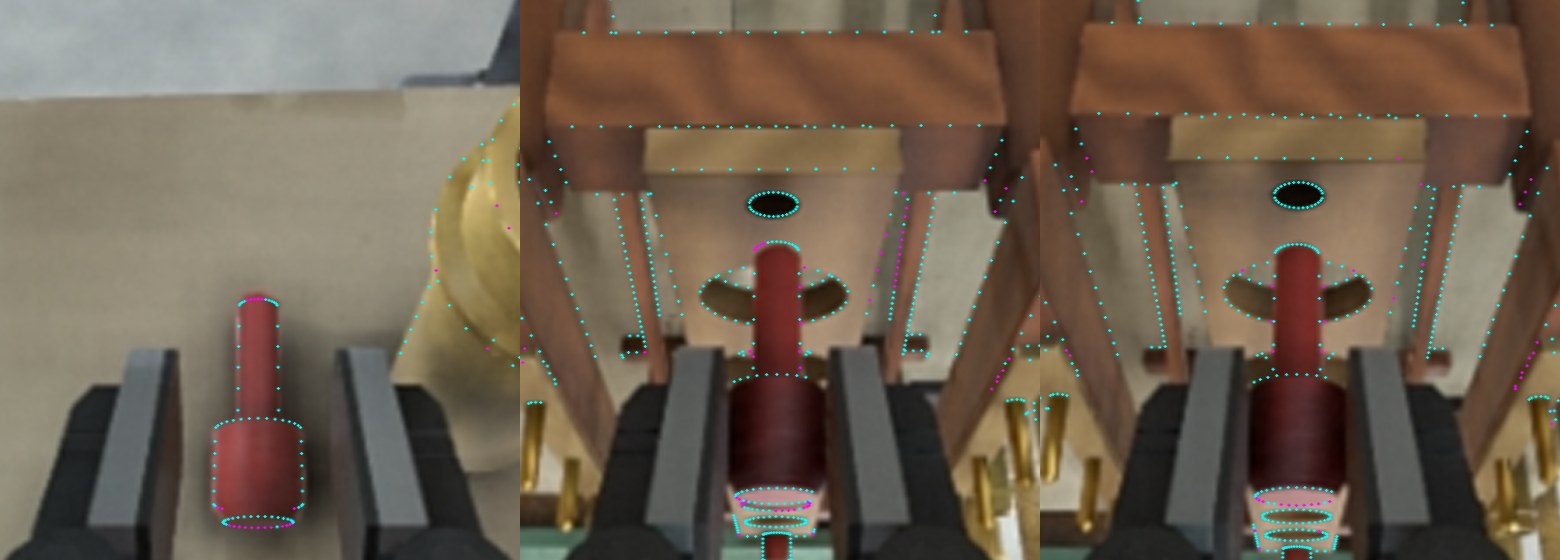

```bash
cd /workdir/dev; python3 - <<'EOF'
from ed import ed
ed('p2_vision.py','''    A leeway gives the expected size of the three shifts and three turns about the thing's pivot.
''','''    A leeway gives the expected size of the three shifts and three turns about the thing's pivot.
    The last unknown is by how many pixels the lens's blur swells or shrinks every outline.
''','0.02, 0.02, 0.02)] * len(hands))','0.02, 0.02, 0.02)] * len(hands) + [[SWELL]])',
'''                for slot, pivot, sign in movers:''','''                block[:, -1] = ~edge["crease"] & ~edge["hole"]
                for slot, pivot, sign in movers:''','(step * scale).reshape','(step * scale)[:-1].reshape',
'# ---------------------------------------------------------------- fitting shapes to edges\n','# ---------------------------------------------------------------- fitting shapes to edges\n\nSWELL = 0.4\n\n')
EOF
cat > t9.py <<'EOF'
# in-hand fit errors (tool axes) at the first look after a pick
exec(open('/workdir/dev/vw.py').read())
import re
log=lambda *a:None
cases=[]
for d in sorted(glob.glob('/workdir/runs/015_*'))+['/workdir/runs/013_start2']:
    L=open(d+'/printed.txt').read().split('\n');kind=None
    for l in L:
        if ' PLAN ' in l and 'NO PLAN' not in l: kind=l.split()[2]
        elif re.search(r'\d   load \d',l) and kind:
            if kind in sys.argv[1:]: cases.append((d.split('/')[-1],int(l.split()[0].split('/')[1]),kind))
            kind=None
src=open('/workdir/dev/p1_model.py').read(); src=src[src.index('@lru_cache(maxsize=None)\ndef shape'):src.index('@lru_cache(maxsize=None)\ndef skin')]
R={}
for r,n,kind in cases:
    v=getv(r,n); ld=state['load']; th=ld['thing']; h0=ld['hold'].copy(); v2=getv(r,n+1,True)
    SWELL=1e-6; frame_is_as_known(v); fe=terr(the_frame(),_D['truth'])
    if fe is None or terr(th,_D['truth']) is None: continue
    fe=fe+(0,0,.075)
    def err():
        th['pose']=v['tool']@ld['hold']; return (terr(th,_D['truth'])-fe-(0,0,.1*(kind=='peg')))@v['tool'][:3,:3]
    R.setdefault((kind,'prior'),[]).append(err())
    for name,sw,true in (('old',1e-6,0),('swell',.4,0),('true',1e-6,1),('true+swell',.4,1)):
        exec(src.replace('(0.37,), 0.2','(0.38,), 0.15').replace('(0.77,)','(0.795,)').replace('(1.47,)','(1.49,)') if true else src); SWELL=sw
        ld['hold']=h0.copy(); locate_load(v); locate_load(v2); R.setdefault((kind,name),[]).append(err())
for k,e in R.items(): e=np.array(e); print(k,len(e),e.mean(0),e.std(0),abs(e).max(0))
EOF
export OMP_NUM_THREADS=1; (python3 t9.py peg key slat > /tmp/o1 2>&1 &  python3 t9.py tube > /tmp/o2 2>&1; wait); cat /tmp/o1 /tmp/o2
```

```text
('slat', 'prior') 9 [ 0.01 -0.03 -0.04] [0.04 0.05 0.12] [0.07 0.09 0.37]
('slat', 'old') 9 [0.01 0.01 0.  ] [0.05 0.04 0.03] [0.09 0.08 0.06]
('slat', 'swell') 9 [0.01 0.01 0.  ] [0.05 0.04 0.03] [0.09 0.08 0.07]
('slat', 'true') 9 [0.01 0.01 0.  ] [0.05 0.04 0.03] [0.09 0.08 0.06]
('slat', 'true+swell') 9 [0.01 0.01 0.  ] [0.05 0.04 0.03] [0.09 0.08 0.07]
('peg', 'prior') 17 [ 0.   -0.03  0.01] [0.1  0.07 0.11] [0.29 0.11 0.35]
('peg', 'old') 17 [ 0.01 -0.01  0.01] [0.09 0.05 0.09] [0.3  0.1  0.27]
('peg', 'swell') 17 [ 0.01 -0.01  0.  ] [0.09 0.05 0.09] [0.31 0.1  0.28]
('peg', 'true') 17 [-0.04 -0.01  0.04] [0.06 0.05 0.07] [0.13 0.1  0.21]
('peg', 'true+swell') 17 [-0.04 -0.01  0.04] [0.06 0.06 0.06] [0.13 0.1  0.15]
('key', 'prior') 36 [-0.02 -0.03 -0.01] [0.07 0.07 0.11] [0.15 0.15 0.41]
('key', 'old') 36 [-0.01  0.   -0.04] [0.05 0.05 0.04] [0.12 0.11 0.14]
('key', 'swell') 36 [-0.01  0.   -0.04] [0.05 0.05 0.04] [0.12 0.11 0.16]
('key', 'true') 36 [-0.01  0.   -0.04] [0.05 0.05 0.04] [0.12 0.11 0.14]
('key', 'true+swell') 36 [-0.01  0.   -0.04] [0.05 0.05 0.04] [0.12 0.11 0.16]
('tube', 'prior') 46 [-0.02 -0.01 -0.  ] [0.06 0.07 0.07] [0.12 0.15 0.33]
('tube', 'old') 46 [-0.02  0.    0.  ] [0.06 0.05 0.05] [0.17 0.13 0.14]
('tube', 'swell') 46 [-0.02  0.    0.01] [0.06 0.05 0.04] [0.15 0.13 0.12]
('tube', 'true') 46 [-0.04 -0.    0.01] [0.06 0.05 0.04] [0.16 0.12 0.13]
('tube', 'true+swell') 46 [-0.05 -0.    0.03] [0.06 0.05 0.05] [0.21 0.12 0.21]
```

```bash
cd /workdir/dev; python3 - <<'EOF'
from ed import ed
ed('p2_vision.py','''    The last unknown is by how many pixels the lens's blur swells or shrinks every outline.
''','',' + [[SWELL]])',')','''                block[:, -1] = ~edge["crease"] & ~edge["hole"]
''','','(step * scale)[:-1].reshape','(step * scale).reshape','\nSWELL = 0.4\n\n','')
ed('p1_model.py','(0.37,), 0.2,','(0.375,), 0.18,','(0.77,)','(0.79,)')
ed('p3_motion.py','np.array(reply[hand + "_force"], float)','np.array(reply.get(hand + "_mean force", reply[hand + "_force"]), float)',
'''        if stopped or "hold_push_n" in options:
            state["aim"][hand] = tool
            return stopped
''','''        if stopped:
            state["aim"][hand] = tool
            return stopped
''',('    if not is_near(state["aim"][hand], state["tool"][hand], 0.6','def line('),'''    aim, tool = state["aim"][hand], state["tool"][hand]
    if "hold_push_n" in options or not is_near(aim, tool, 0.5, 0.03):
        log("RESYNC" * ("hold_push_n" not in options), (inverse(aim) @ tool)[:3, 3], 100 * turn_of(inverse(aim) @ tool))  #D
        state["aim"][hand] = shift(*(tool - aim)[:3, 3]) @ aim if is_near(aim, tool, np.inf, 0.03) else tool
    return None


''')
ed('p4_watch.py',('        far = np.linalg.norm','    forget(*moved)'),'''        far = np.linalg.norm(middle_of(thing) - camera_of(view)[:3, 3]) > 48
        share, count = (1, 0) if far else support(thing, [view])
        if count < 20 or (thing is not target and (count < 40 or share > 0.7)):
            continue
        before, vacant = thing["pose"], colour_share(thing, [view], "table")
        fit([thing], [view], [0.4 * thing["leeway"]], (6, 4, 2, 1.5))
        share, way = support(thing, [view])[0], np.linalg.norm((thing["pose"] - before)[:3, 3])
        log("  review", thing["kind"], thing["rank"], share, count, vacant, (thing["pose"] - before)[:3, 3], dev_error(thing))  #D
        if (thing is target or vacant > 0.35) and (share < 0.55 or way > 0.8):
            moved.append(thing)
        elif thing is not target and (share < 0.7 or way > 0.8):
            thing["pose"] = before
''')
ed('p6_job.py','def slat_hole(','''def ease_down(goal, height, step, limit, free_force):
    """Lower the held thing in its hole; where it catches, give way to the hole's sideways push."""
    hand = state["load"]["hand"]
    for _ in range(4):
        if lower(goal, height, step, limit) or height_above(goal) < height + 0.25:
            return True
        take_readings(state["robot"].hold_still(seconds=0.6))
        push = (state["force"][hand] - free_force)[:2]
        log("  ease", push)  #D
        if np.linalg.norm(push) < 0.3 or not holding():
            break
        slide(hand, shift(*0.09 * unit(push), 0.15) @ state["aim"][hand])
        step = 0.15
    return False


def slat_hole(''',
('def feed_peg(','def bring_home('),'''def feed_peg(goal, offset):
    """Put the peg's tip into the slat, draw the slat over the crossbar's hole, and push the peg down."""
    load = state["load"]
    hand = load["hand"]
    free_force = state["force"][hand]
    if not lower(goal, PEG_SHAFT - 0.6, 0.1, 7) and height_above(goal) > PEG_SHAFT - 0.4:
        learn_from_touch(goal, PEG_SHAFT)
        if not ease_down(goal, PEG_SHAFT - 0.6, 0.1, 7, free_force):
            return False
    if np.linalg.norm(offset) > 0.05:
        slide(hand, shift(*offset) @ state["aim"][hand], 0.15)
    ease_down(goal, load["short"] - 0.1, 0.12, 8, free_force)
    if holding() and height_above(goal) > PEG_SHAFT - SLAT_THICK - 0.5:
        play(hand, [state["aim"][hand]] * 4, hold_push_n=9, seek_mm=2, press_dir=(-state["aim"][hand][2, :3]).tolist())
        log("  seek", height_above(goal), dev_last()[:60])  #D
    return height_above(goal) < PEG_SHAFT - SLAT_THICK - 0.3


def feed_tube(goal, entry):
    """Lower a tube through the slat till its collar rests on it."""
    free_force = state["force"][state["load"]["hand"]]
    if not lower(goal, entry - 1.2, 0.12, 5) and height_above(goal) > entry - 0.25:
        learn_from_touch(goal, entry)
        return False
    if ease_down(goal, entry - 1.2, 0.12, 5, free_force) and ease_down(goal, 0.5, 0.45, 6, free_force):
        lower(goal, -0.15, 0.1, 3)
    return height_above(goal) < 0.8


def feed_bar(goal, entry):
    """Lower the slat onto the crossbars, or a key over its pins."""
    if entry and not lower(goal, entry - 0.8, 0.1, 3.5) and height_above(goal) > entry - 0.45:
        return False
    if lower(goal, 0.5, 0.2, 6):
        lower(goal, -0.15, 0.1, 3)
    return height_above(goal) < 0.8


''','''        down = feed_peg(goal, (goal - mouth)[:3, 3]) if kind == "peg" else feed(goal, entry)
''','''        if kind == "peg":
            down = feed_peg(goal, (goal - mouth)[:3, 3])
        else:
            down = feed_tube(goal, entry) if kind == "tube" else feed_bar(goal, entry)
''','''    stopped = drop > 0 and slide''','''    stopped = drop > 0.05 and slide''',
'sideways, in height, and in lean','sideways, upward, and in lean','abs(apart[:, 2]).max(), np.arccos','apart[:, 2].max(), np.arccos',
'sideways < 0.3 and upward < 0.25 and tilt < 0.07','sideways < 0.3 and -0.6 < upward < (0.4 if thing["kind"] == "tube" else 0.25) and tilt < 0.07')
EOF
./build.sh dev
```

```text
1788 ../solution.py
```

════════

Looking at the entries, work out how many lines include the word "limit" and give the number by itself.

2